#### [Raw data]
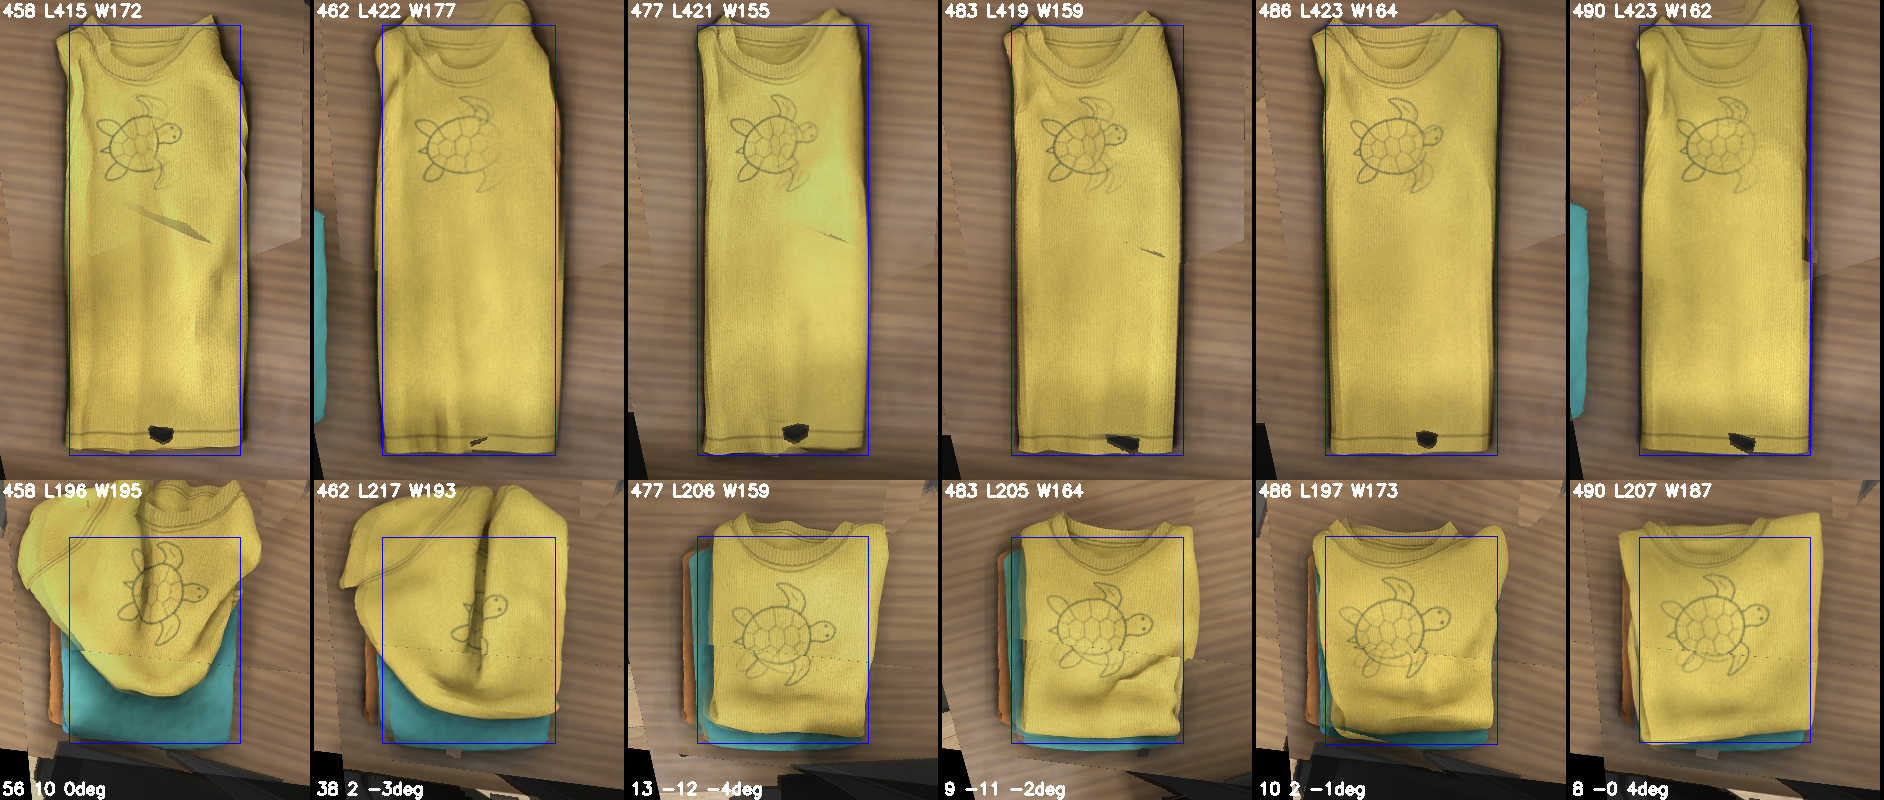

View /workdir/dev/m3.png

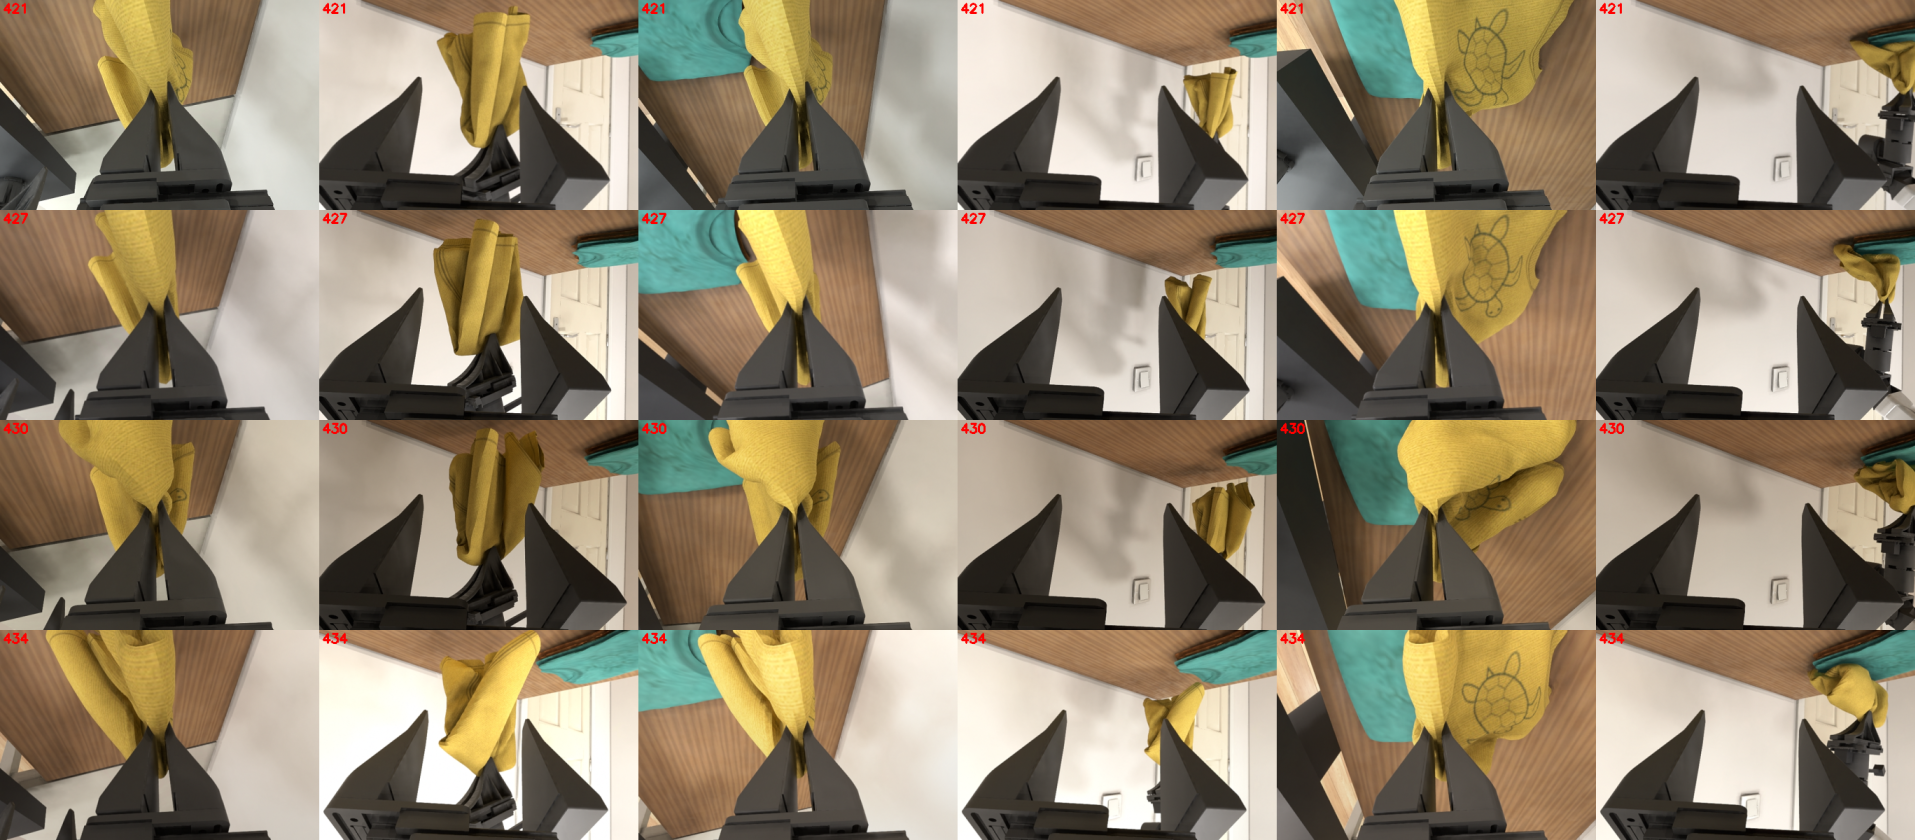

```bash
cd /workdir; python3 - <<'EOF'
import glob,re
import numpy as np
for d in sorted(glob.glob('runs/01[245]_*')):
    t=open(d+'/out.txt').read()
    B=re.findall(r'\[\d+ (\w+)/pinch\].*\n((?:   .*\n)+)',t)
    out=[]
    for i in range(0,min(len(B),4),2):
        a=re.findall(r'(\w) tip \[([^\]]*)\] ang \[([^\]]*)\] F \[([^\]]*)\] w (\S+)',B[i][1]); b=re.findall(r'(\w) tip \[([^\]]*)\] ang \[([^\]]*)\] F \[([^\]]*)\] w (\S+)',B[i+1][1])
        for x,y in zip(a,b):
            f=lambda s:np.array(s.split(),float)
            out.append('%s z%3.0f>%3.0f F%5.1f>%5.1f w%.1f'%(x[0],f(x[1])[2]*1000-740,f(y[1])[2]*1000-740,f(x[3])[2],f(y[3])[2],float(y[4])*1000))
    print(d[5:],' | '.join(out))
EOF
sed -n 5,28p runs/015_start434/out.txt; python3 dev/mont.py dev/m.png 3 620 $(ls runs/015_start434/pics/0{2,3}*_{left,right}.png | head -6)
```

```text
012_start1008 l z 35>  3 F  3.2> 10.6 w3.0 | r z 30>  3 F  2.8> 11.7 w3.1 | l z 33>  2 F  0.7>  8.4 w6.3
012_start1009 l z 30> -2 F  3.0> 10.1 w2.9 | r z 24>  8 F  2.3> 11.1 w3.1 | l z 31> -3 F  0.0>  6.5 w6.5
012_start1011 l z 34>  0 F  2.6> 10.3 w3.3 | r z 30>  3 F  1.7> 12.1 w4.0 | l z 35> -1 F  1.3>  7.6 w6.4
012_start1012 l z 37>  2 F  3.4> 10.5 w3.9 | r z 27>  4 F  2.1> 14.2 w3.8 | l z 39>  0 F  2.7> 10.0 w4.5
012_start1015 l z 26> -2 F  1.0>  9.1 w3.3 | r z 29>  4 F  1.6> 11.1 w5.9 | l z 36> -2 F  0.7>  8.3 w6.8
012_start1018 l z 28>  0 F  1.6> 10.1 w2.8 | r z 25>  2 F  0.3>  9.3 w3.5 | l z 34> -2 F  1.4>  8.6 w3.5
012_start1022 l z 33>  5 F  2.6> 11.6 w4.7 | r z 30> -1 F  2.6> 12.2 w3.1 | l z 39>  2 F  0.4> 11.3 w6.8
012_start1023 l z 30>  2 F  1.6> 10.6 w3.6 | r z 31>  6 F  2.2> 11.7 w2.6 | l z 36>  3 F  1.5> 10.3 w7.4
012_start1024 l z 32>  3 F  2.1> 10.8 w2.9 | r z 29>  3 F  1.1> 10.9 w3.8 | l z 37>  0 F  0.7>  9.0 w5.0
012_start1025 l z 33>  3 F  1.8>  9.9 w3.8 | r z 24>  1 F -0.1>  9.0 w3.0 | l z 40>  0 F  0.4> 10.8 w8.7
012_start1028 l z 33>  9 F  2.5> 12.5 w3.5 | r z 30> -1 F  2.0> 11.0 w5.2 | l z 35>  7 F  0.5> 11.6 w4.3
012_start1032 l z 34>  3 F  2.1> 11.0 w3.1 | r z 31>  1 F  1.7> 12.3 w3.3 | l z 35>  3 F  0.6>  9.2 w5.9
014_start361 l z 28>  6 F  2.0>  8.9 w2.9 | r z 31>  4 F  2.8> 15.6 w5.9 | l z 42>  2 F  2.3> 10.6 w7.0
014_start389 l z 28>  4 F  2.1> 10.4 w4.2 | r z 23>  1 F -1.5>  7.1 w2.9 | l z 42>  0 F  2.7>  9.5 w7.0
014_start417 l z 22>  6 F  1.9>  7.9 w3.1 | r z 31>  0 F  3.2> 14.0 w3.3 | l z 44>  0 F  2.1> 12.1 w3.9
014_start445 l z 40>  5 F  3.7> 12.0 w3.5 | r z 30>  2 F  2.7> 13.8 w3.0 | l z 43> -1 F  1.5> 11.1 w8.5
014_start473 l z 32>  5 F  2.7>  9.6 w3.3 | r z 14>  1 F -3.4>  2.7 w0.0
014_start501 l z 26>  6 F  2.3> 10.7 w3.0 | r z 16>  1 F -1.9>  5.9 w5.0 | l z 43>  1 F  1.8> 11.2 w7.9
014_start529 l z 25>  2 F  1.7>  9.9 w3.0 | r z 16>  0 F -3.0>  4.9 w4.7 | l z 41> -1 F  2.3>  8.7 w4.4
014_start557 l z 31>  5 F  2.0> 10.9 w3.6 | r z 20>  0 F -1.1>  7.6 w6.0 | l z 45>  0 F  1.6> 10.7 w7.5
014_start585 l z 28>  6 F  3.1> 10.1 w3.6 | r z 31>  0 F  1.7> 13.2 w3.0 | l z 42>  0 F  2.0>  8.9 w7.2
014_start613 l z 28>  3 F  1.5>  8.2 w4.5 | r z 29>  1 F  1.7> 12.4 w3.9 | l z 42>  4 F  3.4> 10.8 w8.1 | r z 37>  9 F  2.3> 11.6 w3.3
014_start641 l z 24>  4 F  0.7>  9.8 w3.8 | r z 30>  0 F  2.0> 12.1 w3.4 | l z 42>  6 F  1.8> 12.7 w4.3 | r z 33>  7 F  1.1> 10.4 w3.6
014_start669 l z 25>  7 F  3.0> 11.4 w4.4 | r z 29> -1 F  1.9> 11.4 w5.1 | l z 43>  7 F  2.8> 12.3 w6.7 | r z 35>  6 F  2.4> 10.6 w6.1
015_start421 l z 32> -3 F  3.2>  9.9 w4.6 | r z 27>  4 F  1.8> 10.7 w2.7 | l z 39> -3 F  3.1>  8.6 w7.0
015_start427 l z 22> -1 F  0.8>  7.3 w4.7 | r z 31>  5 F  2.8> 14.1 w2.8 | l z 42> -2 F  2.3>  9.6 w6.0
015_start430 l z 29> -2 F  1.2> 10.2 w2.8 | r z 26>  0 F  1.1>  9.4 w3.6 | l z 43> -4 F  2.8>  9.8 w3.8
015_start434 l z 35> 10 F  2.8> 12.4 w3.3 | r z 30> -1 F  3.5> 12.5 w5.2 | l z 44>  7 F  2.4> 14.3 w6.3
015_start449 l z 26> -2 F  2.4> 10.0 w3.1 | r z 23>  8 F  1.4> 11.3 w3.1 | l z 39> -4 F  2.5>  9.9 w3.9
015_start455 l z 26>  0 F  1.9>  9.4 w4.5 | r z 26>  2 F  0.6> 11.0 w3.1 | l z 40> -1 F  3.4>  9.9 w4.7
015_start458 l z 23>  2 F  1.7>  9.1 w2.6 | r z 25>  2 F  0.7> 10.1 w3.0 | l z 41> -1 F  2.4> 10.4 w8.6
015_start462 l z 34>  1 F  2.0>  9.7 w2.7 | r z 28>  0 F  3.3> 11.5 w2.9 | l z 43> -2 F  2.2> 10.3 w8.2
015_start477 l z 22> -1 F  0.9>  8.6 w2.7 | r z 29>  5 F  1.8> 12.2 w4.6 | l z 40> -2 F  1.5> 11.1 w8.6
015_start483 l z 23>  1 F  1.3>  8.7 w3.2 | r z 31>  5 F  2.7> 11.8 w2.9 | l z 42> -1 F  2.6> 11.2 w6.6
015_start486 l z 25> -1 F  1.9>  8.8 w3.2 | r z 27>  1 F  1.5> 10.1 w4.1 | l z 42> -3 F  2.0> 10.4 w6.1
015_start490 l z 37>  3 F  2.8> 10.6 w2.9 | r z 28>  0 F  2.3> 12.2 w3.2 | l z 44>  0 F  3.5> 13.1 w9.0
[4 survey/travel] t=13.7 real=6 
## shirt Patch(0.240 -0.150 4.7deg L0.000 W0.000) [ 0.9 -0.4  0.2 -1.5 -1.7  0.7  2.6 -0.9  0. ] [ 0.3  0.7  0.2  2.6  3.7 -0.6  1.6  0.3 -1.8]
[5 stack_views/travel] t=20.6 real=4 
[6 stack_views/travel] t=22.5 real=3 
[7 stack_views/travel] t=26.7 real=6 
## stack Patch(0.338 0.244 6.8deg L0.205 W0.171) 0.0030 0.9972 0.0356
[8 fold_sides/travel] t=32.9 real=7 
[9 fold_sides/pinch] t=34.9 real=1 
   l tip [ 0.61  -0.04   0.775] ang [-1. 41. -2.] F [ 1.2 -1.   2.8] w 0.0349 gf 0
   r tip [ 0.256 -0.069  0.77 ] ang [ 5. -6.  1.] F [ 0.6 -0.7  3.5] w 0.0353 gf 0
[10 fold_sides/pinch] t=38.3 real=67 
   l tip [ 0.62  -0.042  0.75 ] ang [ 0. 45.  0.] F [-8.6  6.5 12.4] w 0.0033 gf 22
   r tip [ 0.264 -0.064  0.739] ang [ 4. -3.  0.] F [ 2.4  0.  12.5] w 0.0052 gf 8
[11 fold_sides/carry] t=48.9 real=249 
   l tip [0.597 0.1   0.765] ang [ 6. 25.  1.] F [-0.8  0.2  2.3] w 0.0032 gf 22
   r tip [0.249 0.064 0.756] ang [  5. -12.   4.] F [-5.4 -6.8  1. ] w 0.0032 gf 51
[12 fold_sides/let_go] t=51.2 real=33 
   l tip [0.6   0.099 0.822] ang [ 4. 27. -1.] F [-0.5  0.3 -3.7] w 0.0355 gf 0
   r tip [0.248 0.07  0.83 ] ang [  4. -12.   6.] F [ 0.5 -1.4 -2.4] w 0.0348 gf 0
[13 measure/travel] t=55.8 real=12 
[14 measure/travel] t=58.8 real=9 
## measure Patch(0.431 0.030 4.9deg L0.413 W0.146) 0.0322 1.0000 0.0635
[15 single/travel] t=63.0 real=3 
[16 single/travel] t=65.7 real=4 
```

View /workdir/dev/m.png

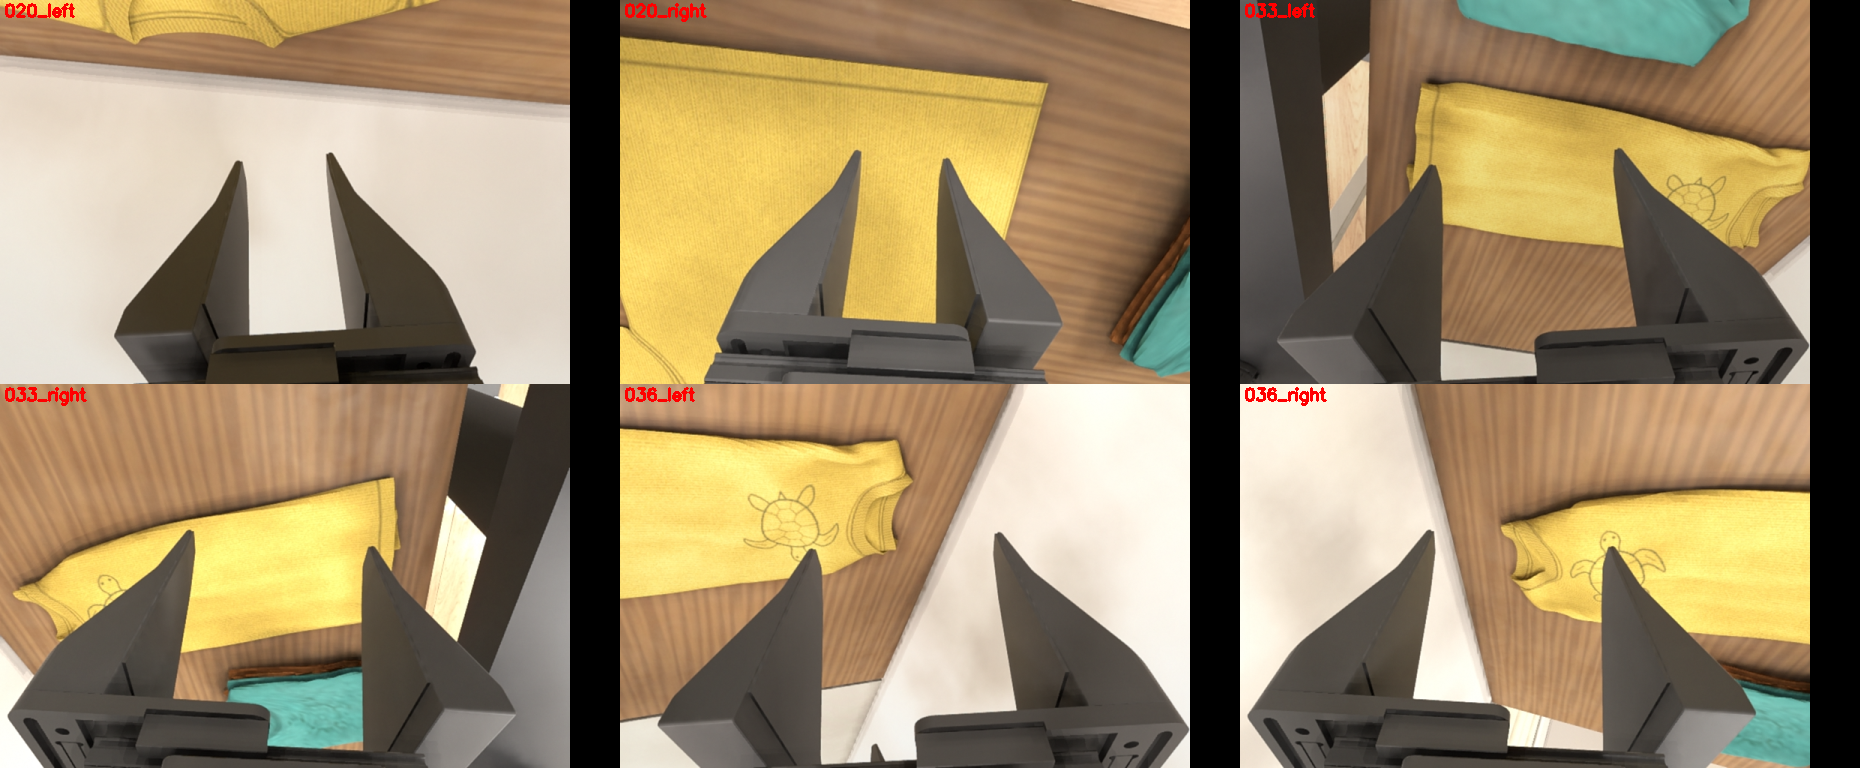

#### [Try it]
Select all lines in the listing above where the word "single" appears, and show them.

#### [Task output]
[15 single/travel] t=63.0 real=3 
[16 single/travel] t=65.7 real=4 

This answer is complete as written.